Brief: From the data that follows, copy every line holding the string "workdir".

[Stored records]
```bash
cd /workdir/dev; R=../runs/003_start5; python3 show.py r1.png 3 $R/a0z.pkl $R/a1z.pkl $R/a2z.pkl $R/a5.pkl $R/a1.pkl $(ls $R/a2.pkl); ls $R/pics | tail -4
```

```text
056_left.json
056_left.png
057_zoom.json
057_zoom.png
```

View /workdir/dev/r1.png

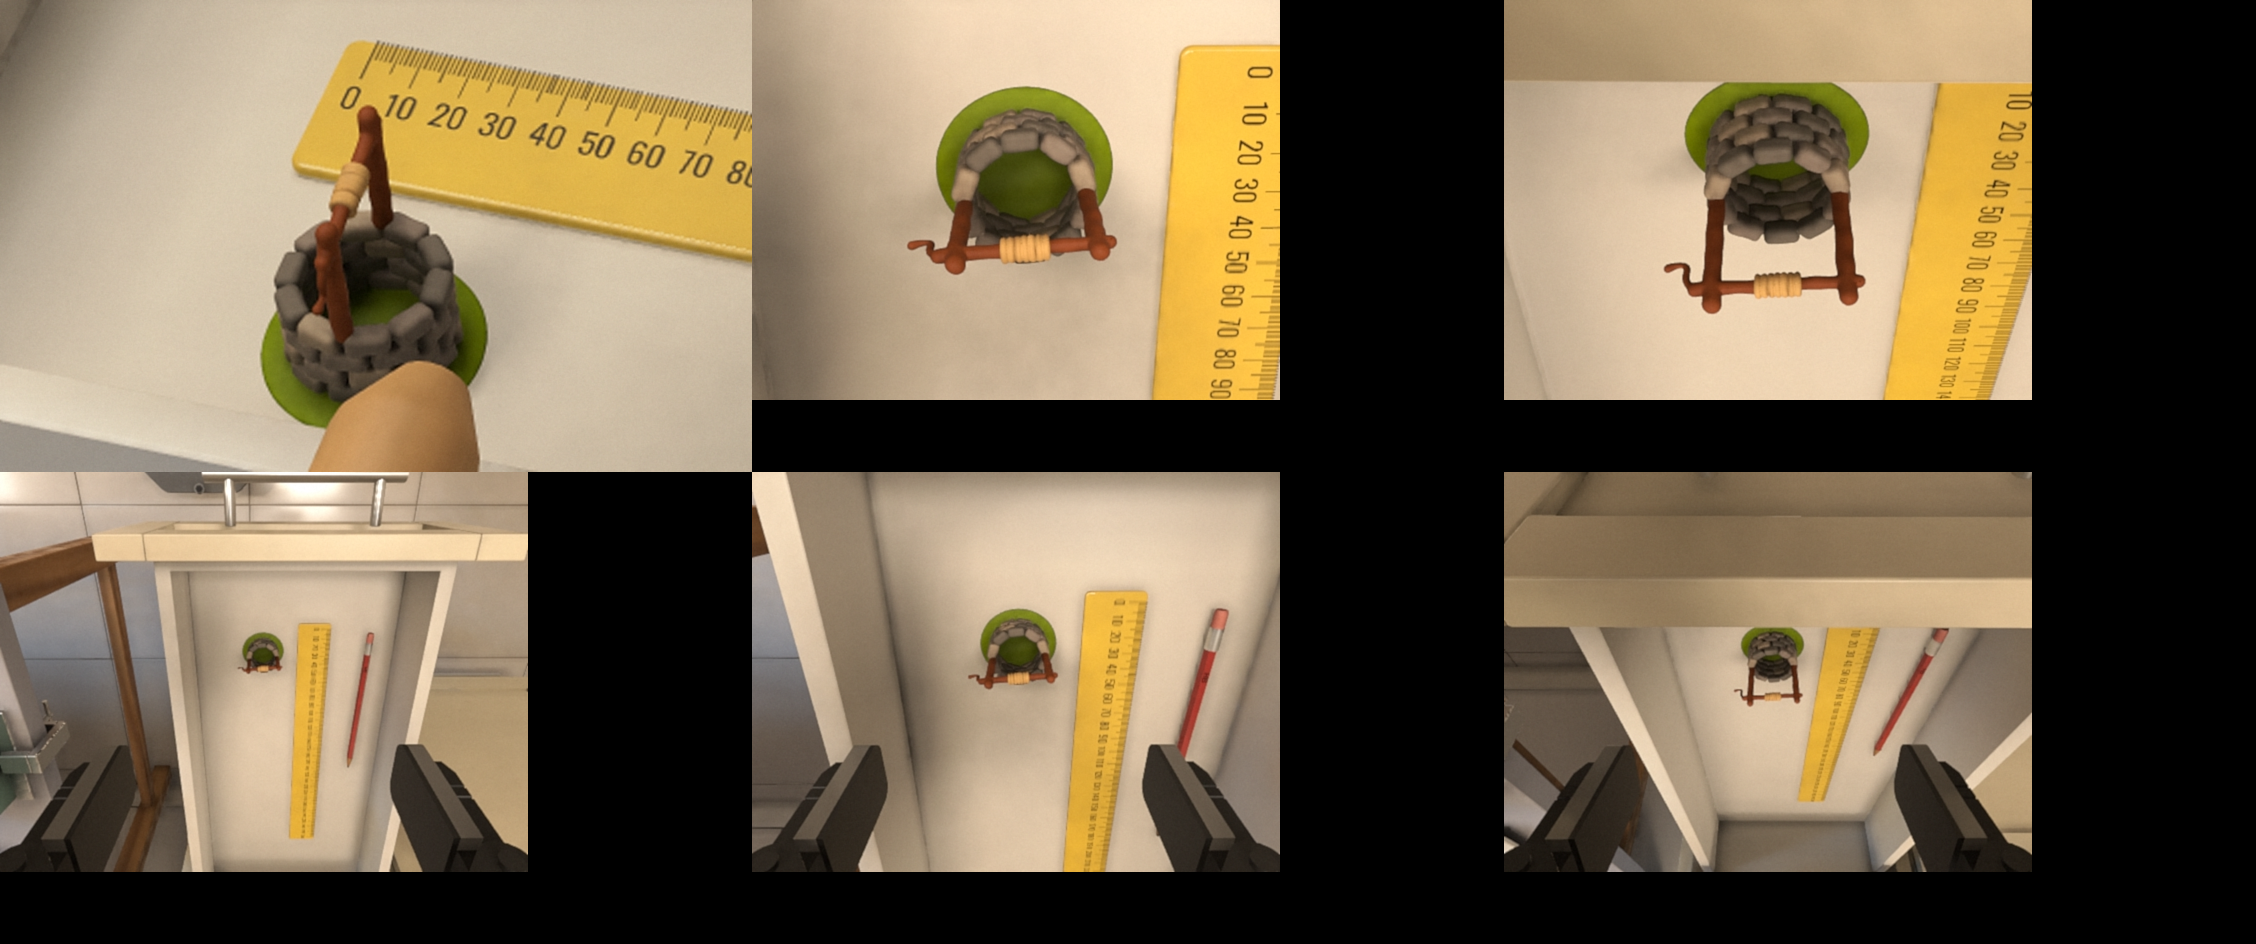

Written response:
cd /workdir/dev; R=../runs/003_start5; python3 show.py r1.png 3 $R/a0z.pkl $R/a1z.pkl $R/a2z.pkl $R/a5.pkl $R/a1.pkl $(ls $R/a2.pkl); ls $R/pics | tail -4
View /workdir/dev/r1.png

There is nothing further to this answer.